The 2nd Queen Victoria's Own Rajput Light Infantry, commonly shortened to 2nd Rajputs, was a regiment of the British Indian Army. Raised in 1798, it was amalgamated with five other Rajput regiments in 1922.

==History==
The British East India Company raised a 2nd Battalion for the 15th Regiment of Bengal Native Infantry (BNI) in 1798. As such, it fought at Delhi, Laswari, Deeg, and Bharatpur. For its service under General Lake during the Second Anglo-Maratha War, the battalion was granted an honorary colour; an additional jemadar was employed on its strength to carry it.

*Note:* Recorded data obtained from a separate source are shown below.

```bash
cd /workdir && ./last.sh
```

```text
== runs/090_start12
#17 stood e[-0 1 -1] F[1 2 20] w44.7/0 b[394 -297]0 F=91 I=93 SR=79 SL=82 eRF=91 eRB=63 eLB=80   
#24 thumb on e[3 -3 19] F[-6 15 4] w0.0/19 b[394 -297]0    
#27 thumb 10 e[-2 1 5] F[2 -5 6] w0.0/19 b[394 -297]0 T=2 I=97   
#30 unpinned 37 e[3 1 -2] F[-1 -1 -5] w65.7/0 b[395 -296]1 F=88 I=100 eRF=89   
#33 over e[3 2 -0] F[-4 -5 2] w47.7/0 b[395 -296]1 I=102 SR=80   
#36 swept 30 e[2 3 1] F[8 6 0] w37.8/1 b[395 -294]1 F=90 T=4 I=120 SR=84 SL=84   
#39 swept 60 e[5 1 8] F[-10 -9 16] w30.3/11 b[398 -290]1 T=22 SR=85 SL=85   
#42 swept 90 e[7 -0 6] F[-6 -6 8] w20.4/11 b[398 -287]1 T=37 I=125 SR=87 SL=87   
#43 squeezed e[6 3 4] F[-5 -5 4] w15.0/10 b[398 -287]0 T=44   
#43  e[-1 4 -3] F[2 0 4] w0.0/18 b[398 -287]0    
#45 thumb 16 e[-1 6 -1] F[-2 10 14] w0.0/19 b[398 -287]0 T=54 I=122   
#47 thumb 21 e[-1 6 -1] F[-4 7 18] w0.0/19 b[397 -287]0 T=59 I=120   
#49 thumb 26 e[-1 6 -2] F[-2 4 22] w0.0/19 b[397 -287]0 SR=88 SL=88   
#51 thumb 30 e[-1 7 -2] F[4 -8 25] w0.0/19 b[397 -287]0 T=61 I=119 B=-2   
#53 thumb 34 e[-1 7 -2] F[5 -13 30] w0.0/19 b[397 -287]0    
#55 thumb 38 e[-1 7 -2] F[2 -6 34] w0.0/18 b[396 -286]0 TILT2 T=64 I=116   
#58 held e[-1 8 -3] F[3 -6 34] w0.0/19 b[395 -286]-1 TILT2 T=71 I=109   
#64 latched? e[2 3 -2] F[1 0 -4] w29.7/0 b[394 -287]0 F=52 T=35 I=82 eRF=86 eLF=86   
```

The battalion was separated from the 15th in 1828, to form the 31st Bengal Native Infantry. Its first campaign as a regiment was in 1839, in the First Anglo-Afghan War. The regiment fought at Kalat, a fortress captured on 13 November. Three battle honours were awarded during the Second Anglo-Sikh War, two for the battles of Chillianwala and Gujarat.

In the Indian rebellion of 1857, the regiment did not mutiny and fought in the Central India Campaign, holding a Sangor fort under attack for six months. The Governor General described the regiment as showing unexampled fidelity during this period. Almost the entire Bengal Army had mutinied and in the ensuing disbandment of its regiments, the 31st became the second most senior. When Queen Victoria became Empress of India in 1876, the regiment became the 2nd (Queen's Own) Regiment of Bengal Native Light Infantry. The regimental badge worn until 1923 comprised a brass bugle with the number 2 between the strings.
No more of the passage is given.